Registry Intelligence applies the following principles:

  • Data minimization: collect and retain only the information reasonably necessary for the stated Service.
  • Separation: keep public content, paid modules, compliance processing, payments, and administrative functions within defined boundaries.
  • Least privilege: grant users, services, workers, databases, and administrators only the access required for their role.
  • Defense in depth: use multiple complementary controls instead of relying on a single file check, password, firewall, or encryption layer.
  • Secure defaults: deny protected access unless authorization is confirmed and avoid public exposure of files, tokens, secrets, or administrative status.
  • Short-lived processing: treat uploaded compliance files and generated packages as temporary job data rather than permanent document storage.
  • Verified change: test software, dependency, infrastructure, and regulatory-rule changes before production activation.
  • Fail closed: stop sensitive processing, payment, generation, or download where required authorization, payment, rule freshness, or integrity checks fail.
  • Honest assurance: describe controls accurately and do not claim security certifications, guarantees, or audit results that have not been obtained.
Security is part of the product release decision.

A new compliance application is not approved to accept live customer files or payments merely because its interface works.

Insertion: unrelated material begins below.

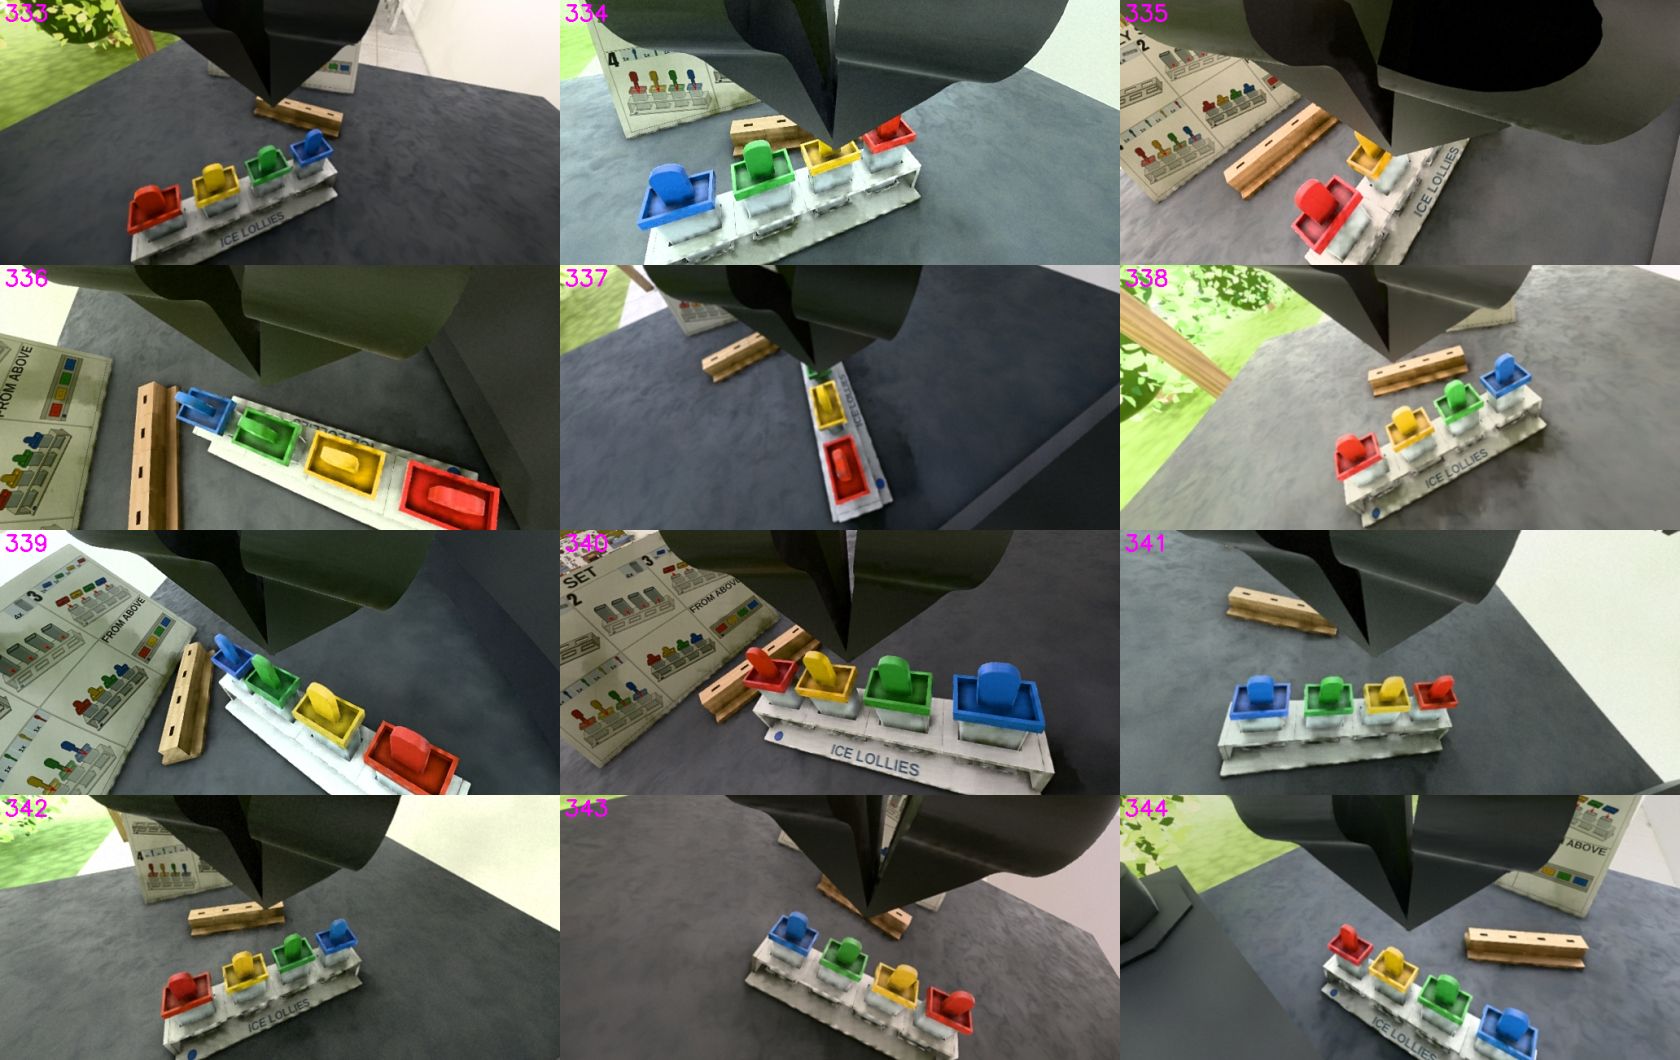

File handling, access control, temporary storage, payment verification, deletion, recovery, abuse resistance, and security testing must pass the relevant release gates first.

2. Categories of data and security treatment

Public website content

Public pages, regulatory guides, market pages, product descriptions, and source explanations are intended for public access. Public availability does not permit unauthorized editing, automated abuse, scraping of protected products, or interference with the website.

Official-source module data

Commercial intelligence modules are built from selected official-source and lawfully accessible public-source records. Although individual source records may be public, the structured modules, annotations, normalized fields, protected interfaces, account access, and paid downloads remain controlled products. Public-source status does not remove the need for access controls, provenance protection, integrity checks, and license enforcement.

Account and access data

Account information may include name, business email, organization, role, login status, access entitlements, purchase history, session information, and security events. These records are limited to the functions required for authentication, authorization, billing, support, fraud prevention, and administration.

Payment and invoice data

Payments are processed through Stripe or another provider identified at checkout. Registry Intelligence receives payment status, transaction references, customer and billing information required for delivery, reconciliation, support, invoicing, accounting, and fraud prevention. Complete payment-card details must not be uploaded to Registry Intelligence applications or sent by email.

Uploaded compliance files

Compliance applications may accept supported CSV, XLSX, text-based PDF, XML, or other specifically listed formats. These files may contain product, manufacturer, laboratory, testing, certificate, trade-party, facility, shipment, or other business records. Uploaded files are treated as user-controlled temporary processing data and are not added to commercial intelligence modules, public datasets, or unrelated customer products.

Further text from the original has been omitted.